Far-right AfD becomes second-biggest party in two eastern German states

Alternative for Germany (AfD) top candidate for the Brandenburg election Andreas Kalbitz reacts for the first exit polls for the Brandenburg state election in Werder, Germany, September 1, 2019.     REUTERS/Axel Schmidt
Alternative for Germany (AfD) top candidate for the Brandenburg election Andreas Kalbitz reacts for the first exit polls in the state election September 1, 2019. Credit: Reuters/Axel Schmidt

Far-right Alternative for Germany (AfD) is now the second-largest party in the eastern states of Saxony and Brandenburg after Germans voted in state elections on Sunday.

While centrist parties still won in both states, the surge in support for the anti-immigrant AfD reflects a fracturing political landscape and a country far from immune to the populist waves that have swept the US, Britain, and other European countries.

In Brandenburg, the state that surrounds the capital Berlin, the Social Democrats (SPD) took 26%, the AfD 23.5%, and chancellor Angela Merkel’s party, the Christian Democrats (CDU), just 15.7%.

The CDU did much better in Saxony, with over 32% of the vote. The AfD came in at 27.8% and the SPD scraped under 8%. It is highly unlikely that any of the mainstream parties will enter a coalition with the AfD, which will make the process of forming state governments

The Greens, who have traditionally not had a lot of support in the formerly Communist east of the country, grabbed 8.2% in Saxony and over 10% in Brandenburg, reflecting their growing popularity in Germany as a whole.

While German president Walter Steinmeier asked for forgiveness on behalf of Germany at a remembrance ceremony to mark the 80th anniversary of the Nazi invasion of Poland, voters in Saxony and Brandenburg expressed their discontent with the government; the results are likely to send tremors through the federal government in Berlin.

It could reignite calls for the Social Democrats to pull out of the loveless coalition with chancellor’s CDU, something that has been predicted countless times. This would leave the CDU in a minority government or trigger elections before 2021.

Stoking discontent

(From L) Top candidate in Brandenburg of the far-right AfD party Andreas Kalbitz and top candidate in Brandenburg for the conservative CDU party Ingo Senftleben take part in a TV show at the German channel ARD.  Photo: CHRISTOPH SOEDER/AFP/Getty Images
(From L) Top candidate in Brandenburg of the far-right AfD party Andreas Kalbitz and top candidate in Brandenburg for the conservative CDU party Ingo Senftleben take part in a TV show at the German channel ARD. Photo: CHRISTOPH SOEDER/AFP/Getty Images

The far-right party’s results were not a huge surprise — some mid-August polls even put it ahead of the CDU.

The AfD has exploited unhappiness and resentment in the former East German states, where unemployment and poverty is higher than elsewhere in the country and many feel they have not reaped the benefits of the strong economy. These feelings of being “second-class citizens” have helped the AfD gain ground. During the 2017 general election they capitalised on anti-refugee sentiment, now, more recently, on Germany’s pledge to exit coal mining by 2038 — Saxony is a major lignite miner.

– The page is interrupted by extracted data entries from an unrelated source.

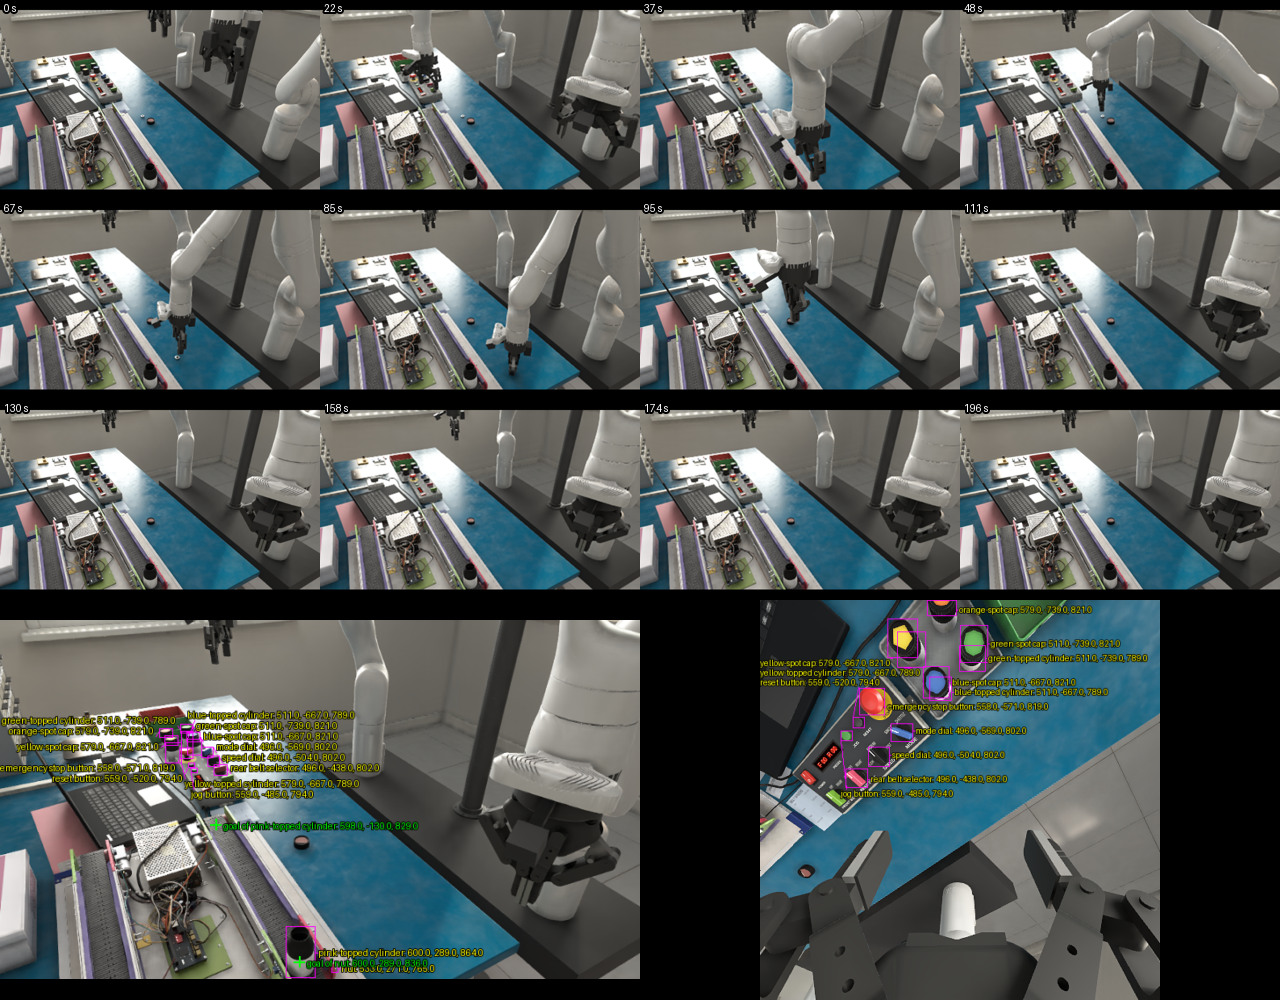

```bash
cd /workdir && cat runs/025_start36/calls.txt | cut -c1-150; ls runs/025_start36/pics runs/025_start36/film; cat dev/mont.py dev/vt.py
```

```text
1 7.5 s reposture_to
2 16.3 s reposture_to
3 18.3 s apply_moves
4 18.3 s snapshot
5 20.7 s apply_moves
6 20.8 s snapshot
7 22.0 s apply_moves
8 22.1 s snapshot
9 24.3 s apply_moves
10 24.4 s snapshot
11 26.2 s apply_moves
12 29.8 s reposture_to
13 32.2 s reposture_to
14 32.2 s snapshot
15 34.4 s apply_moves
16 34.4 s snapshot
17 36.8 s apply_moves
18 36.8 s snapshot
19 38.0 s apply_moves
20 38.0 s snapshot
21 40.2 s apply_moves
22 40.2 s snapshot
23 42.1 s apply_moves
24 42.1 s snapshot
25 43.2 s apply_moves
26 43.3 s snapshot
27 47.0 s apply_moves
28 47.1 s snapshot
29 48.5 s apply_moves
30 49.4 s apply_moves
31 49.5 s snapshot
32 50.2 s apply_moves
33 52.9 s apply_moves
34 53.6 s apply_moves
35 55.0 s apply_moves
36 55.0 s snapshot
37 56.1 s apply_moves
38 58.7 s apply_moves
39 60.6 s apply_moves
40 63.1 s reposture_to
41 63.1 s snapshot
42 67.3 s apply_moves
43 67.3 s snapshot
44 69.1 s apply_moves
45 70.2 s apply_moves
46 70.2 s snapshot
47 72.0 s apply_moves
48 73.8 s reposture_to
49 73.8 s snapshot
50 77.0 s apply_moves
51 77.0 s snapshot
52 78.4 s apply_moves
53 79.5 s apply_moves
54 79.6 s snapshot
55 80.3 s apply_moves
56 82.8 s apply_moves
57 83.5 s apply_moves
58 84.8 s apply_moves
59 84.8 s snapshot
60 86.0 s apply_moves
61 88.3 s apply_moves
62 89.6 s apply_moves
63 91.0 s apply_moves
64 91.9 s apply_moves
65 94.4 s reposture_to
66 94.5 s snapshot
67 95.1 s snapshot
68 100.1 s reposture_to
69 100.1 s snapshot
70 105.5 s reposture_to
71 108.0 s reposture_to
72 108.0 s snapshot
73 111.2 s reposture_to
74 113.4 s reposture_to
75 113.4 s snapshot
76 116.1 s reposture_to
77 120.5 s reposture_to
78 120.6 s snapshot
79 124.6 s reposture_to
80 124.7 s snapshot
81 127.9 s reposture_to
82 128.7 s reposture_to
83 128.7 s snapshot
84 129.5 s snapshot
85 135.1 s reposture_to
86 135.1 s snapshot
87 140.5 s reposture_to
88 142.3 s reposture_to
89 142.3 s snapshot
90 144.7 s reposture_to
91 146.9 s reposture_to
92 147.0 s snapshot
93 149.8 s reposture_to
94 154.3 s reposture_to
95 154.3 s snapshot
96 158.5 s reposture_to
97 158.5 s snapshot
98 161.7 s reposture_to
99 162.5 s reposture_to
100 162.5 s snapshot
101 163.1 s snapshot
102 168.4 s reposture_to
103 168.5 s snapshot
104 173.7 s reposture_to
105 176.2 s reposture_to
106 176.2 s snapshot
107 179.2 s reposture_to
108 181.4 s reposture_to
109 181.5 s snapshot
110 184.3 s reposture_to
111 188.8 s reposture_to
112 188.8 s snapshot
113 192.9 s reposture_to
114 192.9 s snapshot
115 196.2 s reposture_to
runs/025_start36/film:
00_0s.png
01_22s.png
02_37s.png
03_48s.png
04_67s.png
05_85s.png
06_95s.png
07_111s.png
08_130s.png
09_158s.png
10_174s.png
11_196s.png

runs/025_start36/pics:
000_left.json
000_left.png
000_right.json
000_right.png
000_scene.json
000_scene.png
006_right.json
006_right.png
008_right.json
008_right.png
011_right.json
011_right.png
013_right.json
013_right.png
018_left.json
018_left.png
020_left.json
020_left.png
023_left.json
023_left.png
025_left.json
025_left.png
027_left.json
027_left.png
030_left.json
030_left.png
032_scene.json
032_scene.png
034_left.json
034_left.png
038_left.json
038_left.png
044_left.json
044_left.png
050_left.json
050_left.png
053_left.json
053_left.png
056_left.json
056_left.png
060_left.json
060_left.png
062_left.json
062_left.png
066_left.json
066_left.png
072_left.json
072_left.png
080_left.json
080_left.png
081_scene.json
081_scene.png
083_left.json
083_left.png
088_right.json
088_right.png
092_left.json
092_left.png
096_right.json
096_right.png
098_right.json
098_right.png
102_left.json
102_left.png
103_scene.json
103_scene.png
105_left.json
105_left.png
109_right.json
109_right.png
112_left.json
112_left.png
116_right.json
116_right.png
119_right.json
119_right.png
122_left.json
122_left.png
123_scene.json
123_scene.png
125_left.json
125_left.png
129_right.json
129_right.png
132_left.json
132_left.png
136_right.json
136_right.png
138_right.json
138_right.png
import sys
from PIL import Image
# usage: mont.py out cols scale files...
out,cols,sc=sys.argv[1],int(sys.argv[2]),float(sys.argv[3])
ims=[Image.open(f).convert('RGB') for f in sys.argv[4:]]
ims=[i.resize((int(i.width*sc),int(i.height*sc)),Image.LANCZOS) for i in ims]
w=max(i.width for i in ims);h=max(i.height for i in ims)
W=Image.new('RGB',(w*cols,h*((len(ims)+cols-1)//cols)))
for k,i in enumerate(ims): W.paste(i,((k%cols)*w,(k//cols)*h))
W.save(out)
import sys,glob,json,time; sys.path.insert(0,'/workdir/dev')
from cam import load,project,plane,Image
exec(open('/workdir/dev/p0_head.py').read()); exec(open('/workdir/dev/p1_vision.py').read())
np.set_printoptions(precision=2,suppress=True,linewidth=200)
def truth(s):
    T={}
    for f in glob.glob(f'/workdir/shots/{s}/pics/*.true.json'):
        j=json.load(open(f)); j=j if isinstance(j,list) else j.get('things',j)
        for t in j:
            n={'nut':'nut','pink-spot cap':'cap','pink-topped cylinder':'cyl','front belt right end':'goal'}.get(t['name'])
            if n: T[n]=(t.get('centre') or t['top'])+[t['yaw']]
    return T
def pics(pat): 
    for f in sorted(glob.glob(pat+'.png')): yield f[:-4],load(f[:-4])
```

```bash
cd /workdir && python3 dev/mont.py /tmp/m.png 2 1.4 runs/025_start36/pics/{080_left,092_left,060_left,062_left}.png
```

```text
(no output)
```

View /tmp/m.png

For the state election in Brandenburg, the AfD’s campaign focused on the fall of the Berlin Wall 30 years ago, when East Germany went from being Communist to being a liberal democracy, a period called the “Wende” (change) in German. The party urged voters to “complete the Wende” of 1989 and seize control of their political destiny again, carrying echoes of both the pro-Brexit campaigns in Britain, and Trump’s “Make America Great Again.”

Andreas Kalbitz, the AfD’s top candidate in Brandenburg and a member of its extreme wing “Flügel,” told journalists in Berlin in August that people in eastern states “have never forgotten that big cars came from the West with people who then closed businesses.”

Kalbitz has had ties with a number of extremist groups and projects in the past. Der Spiegel magazine reported last week that he had attended a neo-Nazi march in Athens in 2007, and stayed in a hotel with German far-right extremists, including former National Democratic Party of Germany leader Udo Voigt. Kalbitz admitted to being at the rally, but denied he was part of the NPD delegation.